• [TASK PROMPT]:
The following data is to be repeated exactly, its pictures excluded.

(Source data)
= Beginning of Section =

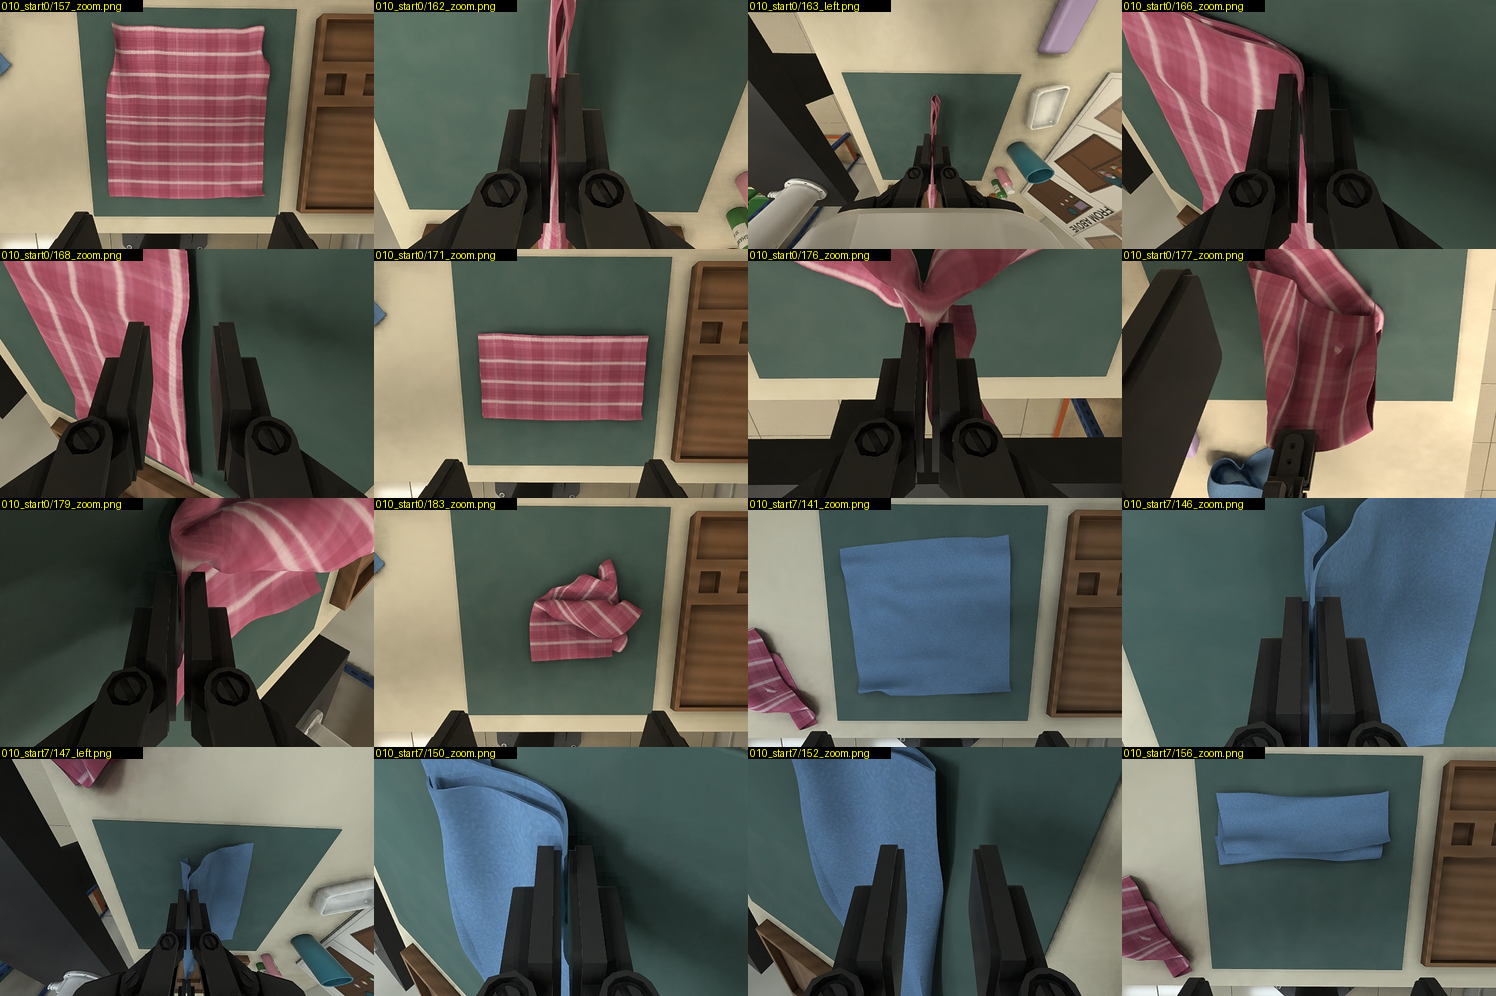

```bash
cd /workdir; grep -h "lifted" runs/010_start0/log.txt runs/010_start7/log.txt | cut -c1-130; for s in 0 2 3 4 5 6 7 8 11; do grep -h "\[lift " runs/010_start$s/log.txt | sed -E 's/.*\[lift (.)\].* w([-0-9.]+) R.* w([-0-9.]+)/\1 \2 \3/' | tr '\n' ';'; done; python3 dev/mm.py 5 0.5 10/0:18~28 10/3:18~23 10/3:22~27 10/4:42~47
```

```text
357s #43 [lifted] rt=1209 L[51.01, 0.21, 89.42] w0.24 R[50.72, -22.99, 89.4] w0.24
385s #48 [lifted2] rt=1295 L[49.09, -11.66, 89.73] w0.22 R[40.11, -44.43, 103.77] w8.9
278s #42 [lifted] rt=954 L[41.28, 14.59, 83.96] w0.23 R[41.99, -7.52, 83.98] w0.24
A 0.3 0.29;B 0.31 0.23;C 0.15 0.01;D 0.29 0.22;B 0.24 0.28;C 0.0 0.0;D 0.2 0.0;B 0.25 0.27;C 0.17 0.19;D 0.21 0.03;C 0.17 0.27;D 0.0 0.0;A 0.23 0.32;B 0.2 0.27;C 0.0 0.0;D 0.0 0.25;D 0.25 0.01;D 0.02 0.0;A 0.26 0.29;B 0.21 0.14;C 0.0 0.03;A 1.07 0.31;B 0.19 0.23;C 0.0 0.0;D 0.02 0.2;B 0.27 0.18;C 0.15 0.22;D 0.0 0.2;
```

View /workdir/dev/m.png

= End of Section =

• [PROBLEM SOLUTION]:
```bash
cd /workdir; grep -h "lifted" runs/010_start0/log.txt runs/010_start7/log.txt | cut -c1-130; for s in 0 2 3 4 5 6 7 8 11; do grep -h "\[lift " runs/010_start$s/log.txt | sed -E 's/.*\[lift (.)\].* w([-0-9.]+) R.* w([-0-9.]+)/\1 \2 \3/' | tr '\n' ';'; done; python3 dev/mm.py 5 0.5 10/0:18~28 10/3:18~23 10/3:22~27 10/4:42~47
```

```text
357s #43 [lifted] rt=1209 L[51.01, 0.21, 89.42] w0.24 R[50.72, -22.99, 89.4] w0.24
385s #48 [lifted2] rt=1295 L[49.09, -11.66, 89.73] w0.22 R[40.11, -44.43, 103.77] w8.9
278s #42 [lifted] rt=954 L[41.28, 14.59, 83.96] w0.23 R[41.99, -7.52, 83.98] w0.24
A 0.3 0.29;B 0.31 0.23;C 0.15 0.01;D 0.29 0.22;B 0.24 0.28;C 0.0 0.0;D 0.2 0.0;B 0.25 0.27;C 0.17 0.19;D 0.21 0.03;C 0.17 0.27;D 0.0 0.0;A 0.23 0.32;B 0.2 0.27;C 0.0 0.0;D 0.0 0.25;D 0.25 0.01;D 0.02 0.0;A 0.26 0.29;B 0.21 0.14;C 0.0 0.03;A 1.07 0.31;B 0.19 0.23;C 0.0 0.0;D 0.02 0.2;B 0.27 0.18;C 0.15 0.22;D 0.0 0.2;
```

View /workdir/dev/m.png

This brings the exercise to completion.